The clinical picture is variable. The following symptoms are frequent but not necessarily observed in each patient: weight loss, polyarthritis, diarrhea/malabsorption, fever, lymphadenopathy, cardiac valvular disease, culture-negative endocarditis, pleuritis, ocular inflammatory disease, and relapsing tenosynovitis. In some cases, a complex cerebral manifestation (such as cognitive dysfunction, ophthalmoplegia and myoclonus) can be observed.
T. whipplei has been found in sewage plant influx and can be excreted in the stool of healthy carriers and sewage plant workers. The circumstances facilitating an infection are unknown, but a genetic or acquired immunological predisposition is suspected.

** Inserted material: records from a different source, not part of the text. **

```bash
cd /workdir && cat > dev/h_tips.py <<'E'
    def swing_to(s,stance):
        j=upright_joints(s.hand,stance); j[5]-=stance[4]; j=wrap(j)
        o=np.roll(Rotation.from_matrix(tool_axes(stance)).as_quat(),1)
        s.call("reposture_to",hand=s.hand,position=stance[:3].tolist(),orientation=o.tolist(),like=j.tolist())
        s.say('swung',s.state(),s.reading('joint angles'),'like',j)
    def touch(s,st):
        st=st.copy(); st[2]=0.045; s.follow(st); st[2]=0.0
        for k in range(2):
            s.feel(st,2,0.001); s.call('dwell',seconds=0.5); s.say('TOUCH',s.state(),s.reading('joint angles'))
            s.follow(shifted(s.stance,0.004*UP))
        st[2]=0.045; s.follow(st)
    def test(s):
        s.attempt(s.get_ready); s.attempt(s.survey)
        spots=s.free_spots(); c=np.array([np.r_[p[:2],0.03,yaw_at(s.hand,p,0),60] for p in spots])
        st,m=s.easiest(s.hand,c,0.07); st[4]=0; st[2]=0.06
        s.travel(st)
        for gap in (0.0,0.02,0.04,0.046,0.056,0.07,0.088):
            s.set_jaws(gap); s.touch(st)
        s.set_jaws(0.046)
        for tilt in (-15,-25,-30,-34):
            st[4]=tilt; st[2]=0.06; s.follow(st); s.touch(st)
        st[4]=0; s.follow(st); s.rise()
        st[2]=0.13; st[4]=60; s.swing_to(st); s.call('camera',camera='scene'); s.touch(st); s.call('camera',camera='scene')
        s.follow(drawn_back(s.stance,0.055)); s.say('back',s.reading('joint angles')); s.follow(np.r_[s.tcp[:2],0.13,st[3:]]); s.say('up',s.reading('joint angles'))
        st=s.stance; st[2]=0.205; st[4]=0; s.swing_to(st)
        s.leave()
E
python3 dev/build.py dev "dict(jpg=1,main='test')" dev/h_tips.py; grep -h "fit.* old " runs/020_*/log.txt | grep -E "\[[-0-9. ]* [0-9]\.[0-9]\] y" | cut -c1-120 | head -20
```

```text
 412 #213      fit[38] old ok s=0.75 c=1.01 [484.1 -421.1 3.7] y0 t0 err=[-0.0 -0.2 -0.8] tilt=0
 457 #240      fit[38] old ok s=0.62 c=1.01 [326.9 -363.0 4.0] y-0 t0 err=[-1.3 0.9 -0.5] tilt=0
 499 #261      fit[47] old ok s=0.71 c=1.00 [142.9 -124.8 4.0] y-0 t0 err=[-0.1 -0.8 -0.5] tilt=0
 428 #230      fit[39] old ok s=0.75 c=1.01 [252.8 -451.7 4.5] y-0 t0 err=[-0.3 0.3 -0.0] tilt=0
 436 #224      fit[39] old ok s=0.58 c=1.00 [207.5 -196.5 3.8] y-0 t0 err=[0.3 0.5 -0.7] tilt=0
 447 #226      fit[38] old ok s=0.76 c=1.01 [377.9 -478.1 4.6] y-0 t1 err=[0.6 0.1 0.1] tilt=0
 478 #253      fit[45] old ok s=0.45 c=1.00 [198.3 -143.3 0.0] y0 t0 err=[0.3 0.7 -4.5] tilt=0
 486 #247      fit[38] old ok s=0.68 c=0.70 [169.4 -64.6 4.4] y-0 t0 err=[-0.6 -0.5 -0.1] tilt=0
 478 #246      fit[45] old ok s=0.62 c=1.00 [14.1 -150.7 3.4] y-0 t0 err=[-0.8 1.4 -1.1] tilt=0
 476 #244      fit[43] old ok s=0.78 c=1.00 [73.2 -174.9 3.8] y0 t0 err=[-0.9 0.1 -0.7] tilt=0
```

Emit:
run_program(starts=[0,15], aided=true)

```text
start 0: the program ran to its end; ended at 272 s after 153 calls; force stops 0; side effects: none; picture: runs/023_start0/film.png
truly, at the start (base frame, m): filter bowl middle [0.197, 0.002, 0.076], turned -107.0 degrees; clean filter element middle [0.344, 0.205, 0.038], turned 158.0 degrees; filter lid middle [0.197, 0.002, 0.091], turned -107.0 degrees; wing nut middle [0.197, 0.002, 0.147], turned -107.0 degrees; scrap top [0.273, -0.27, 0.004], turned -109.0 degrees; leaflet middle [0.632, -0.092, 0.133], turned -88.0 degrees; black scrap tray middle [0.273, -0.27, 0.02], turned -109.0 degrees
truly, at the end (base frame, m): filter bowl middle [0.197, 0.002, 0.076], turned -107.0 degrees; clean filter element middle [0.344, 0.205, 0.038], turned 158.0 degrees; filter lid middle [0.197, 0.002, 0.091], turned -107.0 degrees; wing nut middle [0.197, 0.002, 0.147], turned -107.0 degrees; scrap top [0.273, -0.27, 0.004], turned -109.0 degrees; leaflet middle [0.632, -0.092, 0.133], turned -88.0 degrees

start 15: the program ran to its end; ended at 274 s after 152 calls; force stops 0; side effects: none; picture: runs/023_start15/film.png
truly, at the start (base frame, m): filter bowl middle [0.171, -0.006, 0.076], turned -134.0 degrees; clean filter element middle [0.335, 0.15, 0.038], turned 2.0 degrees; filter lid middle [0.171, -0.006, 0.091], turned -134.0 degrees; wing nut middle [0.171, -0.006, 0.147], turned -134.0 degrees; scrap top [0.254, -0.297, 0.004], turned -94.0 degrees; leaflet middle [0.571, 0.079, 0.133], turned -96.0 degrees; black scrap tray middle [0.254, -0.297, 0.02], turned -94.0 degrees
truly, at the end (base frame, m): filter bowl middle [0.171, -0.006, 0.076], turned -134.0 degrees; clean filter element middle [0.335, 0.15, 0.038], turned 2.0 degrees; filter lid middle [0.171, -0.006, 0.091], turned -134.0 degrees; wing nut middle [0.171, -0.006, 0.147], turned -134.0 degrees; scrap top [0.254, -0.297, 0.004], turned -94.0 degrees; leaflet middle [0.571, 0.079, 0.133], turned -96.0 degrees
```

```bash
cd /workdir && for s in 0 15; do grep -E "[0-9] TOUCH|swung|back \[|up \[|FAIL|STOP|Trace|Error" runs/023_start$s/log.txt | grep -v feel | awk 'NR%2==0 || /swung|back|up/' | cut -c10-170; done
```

The gold standard for the diagnosis of WD is the histological recognition by an experienced pathologist of the free or phagocytised rod-shaped bacteria with periodic-acid-SCHIFF (PAS) staining in macrophages from the duodenal mucosa or other tissue. False positive and false negative results can arise. The diagnosis in extraintestinal tissue should be ascertained by a positive polymerase chain reaction (PCR) for T. whipplei. As the majority of WD patients with infected cerebrospinal fluid (CSF) are asymptomatic at the time of diagnosis, the CSF should therefore be examined and evaluated for WD in every patient before antibiotic treatment.
The differential diagnosis includes seronegative polyarthritis, ankylosing spondylitis, culture-negative endocarditis, vasculitis, malabsorption syndrome, lymphoma, cerebrovascular disease, dementia, HIV infection, atypical mycobacteriosis and sarcoidosis (see these terms).
Management and treatment
Treatment consists of an initial phase of intravenous antibiotics followed by 12 months of antibiotic maintenance therapy and is generally successful, although relapses can occur.
Untreated WD is relentlessly progressive and leads to death either by wasting or by central nervous system involvement.